La adición de genes posteriores de interés en pMGX que contiene el primer gen de interés requiere la linealización de pMGX- yfg1 con AvrII (Etapa 3.1, nota que también se puede linealizar con XbaI). Este vector linealizado se volverá a religar rápidamente durante la inserción del segundo gen de interés (Etapa 3.5), dando lugar a un número extremadamente elevado de clones de fondo. Para evitar esto, es esencial tratar el vector linealizado con una fosfatasa para desfosforilar el 5 2; Extremos del vector linealizado. Normalmente, CIP se utiliza, aunque otros están disponibles. La optimización tanto de las unidades de fosfatasa como del tiempo de incubación puede ser necesaria para optimizar las ligaciones de genes posteriores de interés en el vector linealizado.

Por último, al generar un sistema policistrónico, el gen de interés se excita inicialmente por digestión con XbaI y AvrII, generando extremos cohesivos complementarios en los extremos 5 'y 3' del gen (Etapas 3.2 y 4.2). Este inserto puede ser ligado en el vector linealizado en la dirección hacia delante o hacia atrás.
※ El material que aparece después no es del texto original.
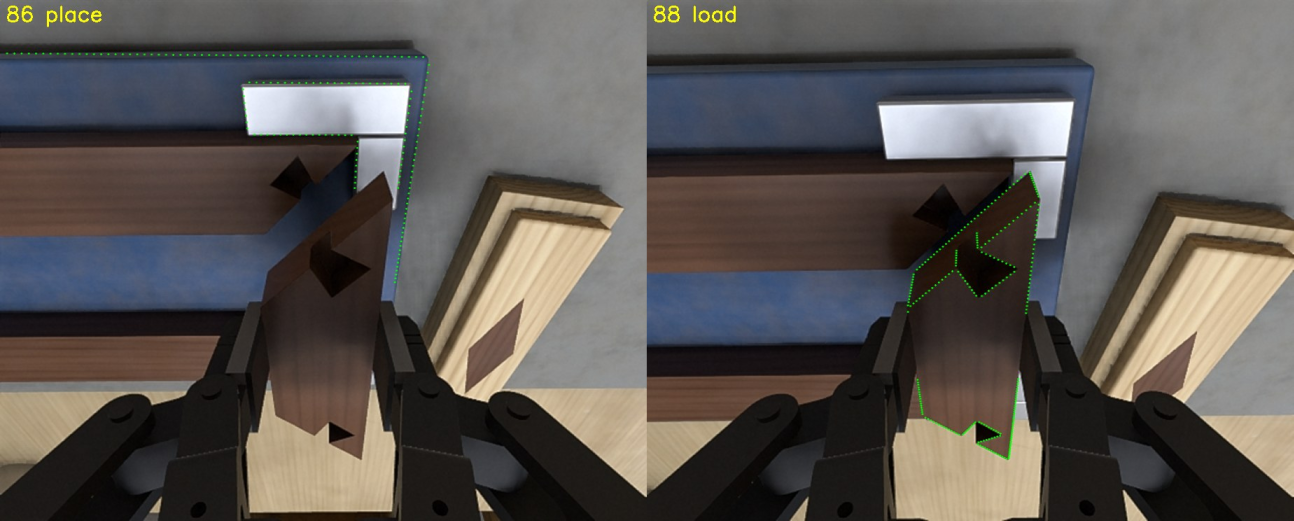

Como todos los extremos cohesivos son idénticos, no se impone direccionalidad a través del recocido complementario de los extremos cohesivos. Por lo tanto, es necesario tamizar los clones resultantes para la dirección de inserción correcta del gen de interés. Esto puede hacerse fácilmente mediante la selección de clones con uno de los sitios de restricción usados ​​para clonar el gen original de interés en pMGX (Etapa 2). Típicamente,Se usa EcoRI, ya que el sitio de restricción está en el extremo 3 'del gen, y por lo tanto es apropiado examinar la direccionalidad, como se muestra en la Figura 6 . En la mayoría de los casos, el 50% de los clones que contienen el gen de interés tienen el gen en la orientación correcta y el 50% tienen el gen en la orientación opuesta.

Con poca frecuencia (~ 10% de ligaciones), todos los clones de una ligación particular pueden tener el gen de interés insertado en una sola dirección. Este resultado parece ser dependiente de la secuencia, ya que es altamente reproducible en estos casos específicos. Si esto ocurre, y el gen de interés se está insertando continuamente en la orientación inversa, normalmente se puede acceder al vector deseado cambiando la dirección de clonación. Por ejemplo, en lugar de clonar yfg2 en el sitio AvrII de pMGX- yfg1 , yfg1 puede clonarse en el sitio XbaI de pMGX- yfg2 . Obsérvese que esto da el vector final idénticosistema. Esta mayor flexibilidad que permite el acceso al mismo sistema desde diferentes estrategias de clonación es altamente ventajosa.

Una limitación importante de esta metodología es que las proteínas codificadas en el extremo 3 'de la transcripción policistrónica se expresan típicamente a niveles inferiores a las proteínas codificadas en el extremo 5' de la transcripción y este efecto es más pronunciado cuanto más larga sea la transcripción . Esto significa que el cambio del orden de los genes de interés en el operón sintético puede afectar los niveles relativos de expresión de las proteínas que codifican, proporcionando un mecanismo para ajustar los niveles relativos de expresión.

En resumen, el sistema pMGX proporciona un método fiable para la co-expresión de múltiples proteínas a partir de un solo plásmido en E. coli , que puede usarse para una variedad de aplicaciones de biología sintética y para la caracterización de vías bioquímicas.

Los autores no tienen nada que revelar.

Este trabajo fue apoyado por el Consejo de Investigación de Ciencias Naturales e Ingeniería de Canadá.